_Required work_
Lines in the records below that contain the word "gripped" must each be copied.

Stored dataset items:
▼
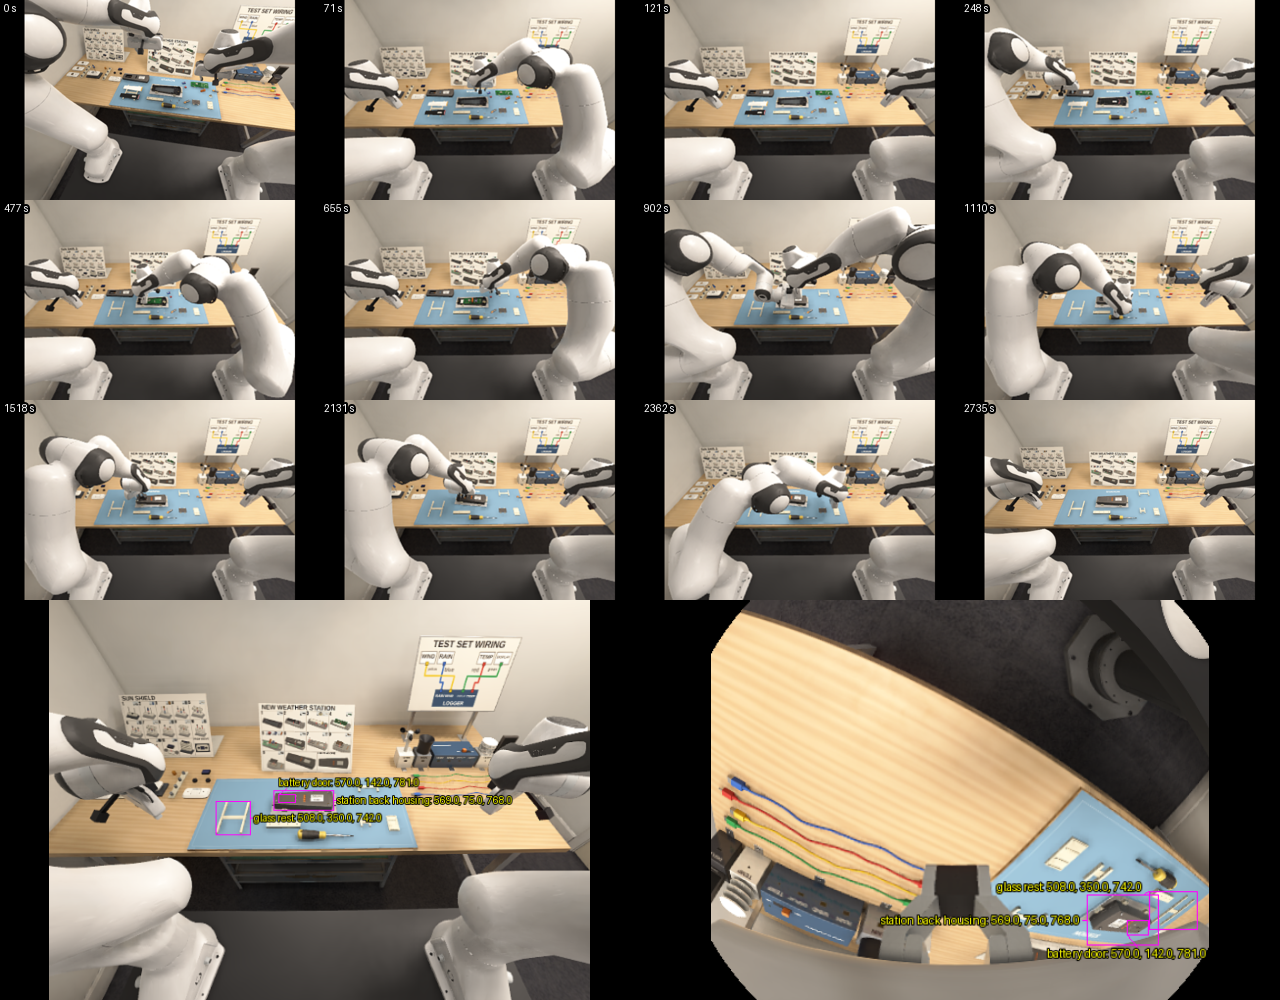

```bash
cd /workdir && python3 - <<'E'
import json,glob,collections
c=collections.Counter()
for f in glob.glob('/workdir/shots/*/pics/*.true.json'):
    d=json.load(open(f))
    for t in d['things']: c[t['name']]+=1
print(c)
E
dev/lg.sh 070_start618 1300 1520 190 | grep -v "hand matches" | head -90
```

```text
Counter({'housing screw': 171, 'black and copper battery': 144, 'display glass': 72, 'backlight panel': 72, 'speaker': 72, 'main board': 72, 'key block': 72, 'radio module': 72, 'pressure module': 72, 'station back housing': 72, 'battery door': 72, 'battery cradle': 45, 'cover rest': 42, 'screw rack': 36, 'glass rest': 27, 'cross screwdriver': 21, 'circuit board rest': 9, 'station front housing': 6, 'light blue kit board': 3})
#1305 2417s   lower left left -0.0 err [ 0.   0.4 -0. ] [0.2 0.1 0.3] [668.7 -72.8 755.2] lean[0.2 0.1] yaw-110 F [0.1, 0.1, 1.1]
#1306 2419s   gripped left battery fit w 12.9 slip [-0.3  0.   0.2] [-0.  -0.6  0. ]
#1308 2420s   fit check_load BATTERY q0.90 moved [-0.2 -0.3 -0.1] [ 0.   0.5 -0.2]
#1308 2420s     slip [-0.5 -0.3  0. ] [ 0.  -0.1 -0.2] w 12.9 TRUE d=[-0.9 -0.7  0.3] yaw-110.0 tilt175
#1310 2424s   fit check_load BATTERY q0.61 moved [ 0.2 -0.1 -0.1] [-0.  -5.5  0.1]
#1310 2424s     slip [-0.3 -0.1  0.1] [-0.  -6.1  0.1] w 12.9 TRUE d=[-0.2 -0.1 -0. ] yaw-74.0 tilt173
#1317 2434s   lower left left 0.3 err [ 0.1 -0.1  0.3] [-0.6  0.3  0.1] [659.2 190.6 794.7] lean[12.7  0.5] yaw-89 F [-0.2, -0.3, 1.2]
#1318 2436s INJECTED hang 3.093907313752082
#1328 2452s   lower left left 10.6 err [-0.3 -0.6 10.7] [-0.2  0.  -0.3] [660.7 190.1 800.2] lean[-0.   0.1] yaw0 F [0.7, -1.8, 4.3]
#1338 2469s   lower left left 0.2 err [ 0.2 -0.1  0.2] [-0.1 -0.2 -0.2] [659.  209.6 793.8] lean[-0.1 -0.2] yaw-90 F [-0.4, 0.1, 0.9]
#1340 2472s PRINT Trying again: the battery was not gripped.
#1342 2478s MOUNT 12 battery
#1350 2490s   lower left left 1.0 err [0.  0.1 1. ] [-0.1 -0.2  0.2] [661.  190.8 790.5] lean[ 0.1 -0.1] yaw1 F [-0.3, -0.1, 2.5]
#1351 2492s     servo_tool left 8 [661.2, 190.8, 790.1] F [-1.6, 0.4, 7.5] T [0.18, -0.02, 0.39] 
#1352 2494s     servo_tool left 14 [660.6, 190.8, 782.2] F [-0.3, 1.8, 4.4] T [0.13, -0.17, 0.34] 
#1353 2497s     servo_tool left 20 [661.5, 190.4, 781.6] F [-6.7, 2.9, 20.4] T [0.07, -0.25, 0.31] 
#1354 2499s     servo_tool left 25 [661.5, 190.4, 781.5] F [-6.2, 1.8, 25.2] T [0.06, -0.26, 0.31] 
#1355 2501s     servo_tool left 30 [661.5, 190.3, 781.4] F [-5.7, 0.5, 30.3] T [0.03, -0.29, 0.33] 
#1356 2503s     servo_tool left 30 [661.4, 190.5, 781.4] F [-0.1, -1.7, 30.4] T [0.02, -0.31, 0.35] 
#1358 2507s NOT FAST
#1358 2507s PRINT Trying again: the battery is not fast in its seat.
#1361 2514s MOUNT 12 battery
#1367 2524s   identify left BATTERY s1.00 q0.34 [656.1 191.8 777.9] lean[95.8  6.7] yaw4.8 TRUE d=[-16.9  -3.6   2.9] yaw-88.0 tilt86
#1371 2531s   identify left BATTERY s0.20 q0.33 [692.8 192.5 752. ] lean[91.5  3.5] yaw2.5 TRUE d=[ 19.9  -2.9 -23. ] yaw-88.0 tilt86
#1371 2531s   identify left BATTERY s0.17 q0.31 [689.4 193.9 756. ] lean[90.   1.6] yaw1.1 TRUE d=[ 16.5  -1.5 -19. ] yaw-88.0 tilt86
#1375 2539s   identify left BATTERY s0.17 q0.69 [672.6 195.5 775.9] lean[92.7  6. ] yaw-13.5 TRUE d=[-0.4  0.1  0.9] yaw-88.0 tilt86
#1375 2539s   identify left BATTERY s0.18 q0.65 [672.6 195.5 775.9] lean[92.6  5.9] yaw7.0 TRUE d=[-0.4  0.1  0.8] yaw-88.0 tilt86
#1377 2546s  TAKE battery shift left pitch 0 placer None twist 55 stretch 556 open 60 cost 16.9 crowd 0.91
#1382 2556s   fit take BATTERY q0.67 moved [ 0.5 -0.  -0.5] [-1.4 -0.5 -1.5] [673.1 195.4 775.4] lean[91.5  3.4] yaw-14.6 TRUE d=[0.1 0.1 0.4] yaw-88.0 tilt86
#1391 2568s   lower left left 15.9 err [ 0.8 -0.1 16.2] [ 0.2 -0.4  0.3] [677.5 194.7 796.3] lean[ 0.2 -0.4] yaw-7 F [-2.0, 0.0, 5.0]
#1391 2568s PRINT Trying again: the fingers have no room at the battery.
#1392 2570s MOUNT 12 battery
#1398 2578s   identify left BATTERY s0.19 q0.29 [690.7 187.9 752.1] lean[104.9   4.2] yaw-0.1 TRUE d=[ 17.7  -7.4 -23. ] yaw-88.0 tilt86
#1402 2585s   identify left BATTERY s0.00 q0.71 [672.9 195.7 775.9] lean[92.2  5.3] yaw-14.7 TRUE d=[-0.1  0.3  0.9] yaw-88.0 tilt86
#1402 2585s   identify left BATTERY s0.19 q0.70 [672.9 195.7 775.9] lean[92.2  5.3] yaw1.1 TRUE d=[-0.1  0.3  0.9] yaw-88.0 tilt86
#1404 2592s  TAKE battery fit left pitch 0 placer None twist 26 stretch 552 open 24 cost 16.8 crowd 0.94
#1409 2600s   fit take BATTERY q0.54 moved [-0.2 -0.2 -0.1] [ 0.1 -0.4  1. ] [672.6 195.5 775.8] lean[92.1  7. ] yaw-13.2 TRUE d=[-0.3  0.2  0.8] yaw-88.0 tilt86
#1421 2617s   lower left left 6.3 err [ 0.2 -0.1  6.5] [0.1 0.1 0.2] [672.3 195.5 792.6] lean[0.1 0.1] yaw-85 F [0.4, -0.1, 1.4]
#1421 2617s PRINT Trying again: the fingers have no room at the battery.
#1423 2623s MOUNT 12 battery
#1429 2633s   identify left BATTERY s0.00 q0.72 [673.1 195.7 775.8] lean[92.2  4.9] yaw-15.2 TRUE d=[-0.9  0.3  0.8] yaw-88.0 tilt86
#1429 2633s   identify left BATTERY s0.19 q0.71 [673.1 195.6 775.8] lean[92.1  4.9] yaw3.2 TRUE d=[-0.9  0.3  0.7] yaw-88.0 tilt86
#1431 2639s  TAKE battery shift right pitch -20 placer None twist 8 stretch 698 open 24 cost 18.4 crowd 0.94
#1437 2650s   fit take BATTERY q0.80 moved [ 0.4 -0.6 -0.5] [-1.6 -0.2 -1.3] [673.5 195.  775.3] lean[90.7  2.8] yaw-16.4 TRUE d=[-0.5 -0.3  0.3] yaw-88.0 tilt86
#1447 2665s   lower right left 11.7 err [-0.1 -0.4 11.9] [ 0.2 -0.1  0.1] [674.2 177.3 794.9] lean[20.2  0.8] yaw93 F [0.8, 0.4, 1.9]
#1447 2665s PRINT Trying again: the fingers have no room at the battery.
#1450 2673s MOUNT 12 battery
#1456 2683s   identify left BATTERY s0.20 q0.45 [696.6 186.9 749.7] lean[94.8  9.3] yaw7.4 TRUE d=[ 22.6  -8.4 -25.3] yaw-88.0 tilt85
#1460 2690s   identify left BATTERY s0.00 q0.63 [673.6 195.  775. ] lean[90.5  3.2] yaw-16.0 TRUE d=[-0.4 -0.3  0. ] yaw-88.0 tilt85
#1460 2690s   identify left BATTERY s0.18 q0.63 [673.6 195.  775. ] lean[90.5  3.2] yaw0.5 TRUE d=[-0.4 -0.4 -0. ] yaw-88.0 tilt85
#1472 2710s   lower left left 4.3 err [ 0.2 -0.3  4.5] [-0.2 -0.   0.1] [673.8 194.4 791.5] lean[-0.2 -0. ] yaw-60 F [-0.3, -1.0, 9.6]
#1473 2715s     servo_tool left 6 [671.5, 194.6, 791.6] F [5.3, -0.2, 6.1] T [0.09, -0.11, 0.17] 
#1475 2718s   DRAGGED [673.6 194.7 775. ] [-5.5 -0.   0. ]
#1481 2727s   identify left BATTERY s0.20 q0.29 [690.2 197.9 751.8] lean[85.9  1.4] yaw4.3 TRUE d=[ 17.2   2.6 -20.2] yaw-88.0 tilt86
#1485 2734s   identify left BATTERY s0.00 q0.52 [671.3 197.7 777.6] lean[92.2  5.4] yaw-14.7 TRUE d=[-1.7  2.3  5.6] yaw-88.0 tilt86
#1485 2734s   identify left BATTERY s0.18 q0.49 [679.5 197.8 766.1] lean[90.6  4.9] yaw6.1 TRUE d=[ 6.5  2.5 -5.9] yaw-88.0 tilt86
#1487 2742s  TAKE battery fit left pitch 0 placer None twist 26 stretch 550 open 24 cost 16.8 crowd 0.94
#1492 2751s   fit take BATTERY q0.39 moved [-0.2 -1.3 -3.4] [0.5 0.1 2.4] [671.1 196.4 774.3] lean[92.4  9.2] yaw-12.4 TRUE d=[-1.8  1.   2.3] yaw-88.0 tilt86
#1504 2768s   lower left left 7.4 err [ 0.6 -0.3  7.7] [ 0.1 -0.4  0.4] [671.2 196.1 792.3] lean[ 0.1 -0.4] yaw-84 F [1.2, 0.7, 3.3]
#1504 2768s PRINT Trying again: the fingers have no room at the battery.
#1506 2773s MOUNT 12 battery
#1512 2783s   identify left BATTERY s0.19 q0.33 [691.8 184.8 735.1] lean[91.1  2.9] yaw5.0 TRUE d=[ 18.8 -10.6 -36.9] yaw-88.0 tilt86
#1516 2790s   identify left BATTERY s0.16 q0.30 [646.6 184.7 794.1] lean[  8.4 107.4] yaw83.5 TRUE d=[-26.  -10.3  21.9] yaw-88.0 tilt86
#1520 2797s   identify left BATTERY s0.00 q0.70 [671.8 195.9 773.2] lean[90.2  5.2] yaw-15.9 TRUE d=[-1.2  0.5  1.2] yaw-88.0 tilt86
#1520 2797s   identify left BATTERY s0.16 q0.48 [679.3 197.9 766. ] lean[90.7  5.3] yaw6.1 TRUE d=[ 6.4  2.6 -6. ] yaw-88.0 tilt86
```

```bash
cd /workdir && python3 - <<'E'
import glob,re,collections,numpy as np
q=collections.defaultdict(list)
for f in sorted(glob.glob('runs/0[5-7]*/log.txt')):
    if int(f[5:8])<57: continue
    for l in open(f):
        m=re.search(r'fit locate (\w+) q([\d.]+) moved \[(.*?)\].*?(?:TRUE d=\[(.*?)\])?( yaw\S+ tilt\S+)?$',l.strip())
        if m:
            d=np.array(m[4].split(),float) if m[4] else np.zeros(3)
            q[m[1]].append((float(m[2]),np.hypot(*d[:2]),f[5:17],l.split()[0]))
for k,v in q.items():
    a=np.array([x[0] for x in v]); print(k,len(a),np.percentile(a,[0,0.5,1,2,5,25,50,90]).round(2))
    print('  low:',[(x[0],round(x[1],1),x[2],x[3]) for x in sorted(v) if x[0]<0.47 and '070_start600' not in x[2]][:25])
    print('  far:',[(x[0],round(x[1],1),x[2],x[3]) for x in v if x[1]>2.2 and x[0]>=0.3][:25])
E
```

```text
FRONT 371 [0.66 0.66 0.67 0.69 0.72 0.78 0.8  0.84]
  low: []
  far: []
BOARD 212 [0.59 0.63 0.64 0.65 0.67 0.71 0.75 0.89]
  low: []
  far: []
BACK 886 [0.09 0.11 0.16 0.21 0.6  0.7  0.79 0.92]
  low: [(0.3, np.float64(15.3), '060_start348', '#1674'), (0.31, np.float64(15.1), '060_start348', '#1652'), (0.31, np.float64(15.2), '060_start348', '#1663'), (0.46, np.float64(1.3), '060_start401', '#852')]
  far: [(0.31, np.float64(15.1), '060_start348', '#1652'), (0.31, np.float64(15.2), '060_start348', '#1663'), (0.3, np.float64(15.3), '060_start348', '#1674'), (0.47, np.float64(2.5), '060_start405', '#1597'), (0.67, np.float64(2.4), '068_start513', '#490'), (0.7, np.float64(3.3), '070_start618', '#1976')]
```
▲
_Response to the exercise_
#1306 2419s   gripped left battery fit w 12.9 slip [-0.3  0.   0.2] [-0.  -0.6  0. ]
#1340 2472s PRINT Trying again: the battery was not gripped.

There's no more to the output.